Obediently, Jason peeped through the magnifying lens at the stamp. It seemed to him a stamp like any other stamp, except that unlike modern stamps it had been printed in only one color.

“Look at the engraving on the animals,” Alys said. “The herd of steer. It’s absolutely perfect; every line is exact. This stamp has never been—” She stopped his hand as he started to touch the stamp. “Oh no,” she said. “Don’t ever touch a stamp with your fingers; always use tongs.”

“Is it valuable?” he asked.

“Not really. But they’re almost never sold. I’ll explain it to you someday. This is a present to me from Felix, because he loves me. Because, he says, I’m good in bed.”

“It’s a nice stamp,” Jason said, disconcerted. He handed the magnifying glass back to her.

“Felix told me the truth; it’s a good copy. Perfectly centered, light cancellation that doesn’t mar the center picture, and—” Deftly, with the tongs, she flipped the stamp over on its back, allowed it to lie on the felt pad face down. All at once her expression changed; her face glowed hotly and she said, “That motherfucker.”
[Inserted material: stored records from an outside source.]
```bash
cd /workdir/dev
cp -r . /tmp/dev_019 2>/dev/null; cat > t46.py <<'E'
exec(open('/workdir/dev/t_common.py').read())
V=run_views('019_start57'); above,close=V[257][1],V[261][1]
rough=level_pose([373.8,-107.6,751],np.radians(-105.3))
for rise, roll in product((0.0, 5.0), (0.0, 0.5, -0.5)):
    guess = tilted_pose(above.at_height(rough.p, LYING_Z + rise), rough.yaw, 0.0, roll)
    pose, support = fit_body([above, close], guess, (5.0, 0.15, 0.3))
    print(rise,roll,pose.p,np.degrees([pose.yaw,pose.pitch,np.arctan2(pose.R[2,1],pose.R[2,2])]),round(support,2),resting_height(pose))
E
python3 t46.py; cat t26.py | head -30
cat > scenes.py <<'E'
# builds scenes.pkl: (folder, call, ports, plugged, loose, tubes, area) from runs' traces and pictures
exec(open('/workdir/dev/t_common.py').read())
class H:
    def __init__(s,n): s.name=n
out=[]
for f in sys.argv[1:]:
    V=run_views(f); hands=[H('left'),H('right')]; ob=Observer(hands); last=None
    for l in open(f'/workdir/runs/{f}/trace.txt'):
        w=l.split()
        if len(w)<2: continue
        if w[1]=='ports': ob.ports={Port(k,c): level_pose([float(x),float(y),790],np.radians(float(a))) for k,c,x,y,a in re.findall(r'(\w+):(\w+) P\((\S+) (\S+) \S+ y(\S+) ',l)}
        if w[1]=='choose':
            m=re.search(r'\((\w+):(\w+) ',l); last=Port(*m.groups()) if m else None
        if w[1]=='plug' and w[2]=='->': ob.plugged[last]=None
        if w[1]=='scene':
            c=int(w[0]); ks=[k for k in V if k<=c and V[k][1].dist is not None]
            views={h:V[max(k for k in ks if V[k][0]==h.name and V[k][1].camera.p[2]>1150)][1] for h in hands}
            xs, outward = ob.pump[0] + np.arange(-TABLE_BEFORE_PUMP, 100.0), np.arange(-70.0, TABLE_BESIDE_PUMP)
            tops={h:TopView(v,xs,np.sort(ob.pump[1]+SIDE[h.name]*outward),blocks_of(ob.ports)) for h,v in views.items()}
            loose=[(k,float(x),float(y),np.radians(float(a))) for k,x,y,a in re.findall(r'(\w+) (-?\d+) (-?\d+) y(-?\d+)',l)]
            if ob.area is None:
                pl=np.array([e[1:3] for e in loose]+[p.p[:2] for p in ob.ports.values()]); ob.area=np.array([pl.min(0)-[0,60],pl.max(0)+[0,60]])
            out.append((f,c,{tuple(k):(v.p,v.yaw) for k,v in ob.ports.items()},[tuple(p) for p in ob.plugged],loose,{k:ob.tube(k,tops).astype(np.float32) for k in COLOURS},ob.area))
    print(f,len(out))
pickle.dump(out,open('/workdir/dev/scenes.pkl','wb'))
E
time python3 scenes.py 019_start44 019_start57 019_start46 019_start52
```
“What’s the matter?” he said.

“A thin spot.” She touched a corner of the stamp’s back side with the tongs. “Well, you can’t tell from the front. But that’s Felix. Hell, it’s probably counterfeit anyhow. Except that Felix always somehow manages not to buy counterfeits. Okay, Felix; that’s one for you.” Thoughtfully, she said, “I wonder if he’s got another one in his own collection. I could switch them.” Going to a wall safe, she twiddled for a time with the dials, opened the safe at last, and brought out a huge and heavy album, which she lugged to the desk. “Felix,” she said, “does not know I know the combination to that safe. So don’t tell him.” She cautiously turned heavy-gauge pages, came to one on which four stamps rested. “No one-dollar black,” she said. “But he may have hidden it elsewhere. He may even have it down at the academy.” Closing the album, she restored it to the wall safe.

“The mescaline,” Jason said, “is beginning to affect me.” His legs ached: for him that was always a sign that mescaline was beginning to act in his system. “I’ll sit down,” he said, and managed to locate a leather-covered easy chair before his legs gave way. Or seemed to give way; actually they never did: it was a drug-instigated illusion. But all the same it felt real.

“Would you like to see a collection of chaste and ornate snuff boxes?” Alys inquired. “Felix has a terribly fine collection. All antiques, in gold, silver, alloys, with cameo engravings, hunting scenes—no?” She seated herself opposite him, crossed her long, black-sheathed legs; her high-heeled shoe dangled as she swung it back and forth. “One time Felix bought an old snuff box at an auction, paid a lot for it, brought it home. He cleaned the old snuff out of it and found a spring-operated lever mounted at the bottom of the box, or what seemed to be the bottom. The lever operated when you screwed down a tiny screw. It took him all day to find a tool small enough to rotate the screw. But at least he got it.” She laughed.

“What happened?” Jason said.

“The bottom of the box—a false bottom with a tin plate concealed in it. He got the plate out.” She laughed again, her gold tooth ornamentation sparkling. “It turned out to be a two-hundred-year-old dirty picture. Of a chick copulating with a Shetland pony. Tinted, too, in eight colors. Worth, oh, say, five thousand dollars—not much, but it genuinely delighted us. The dealer, of course, didn’t know it was there.”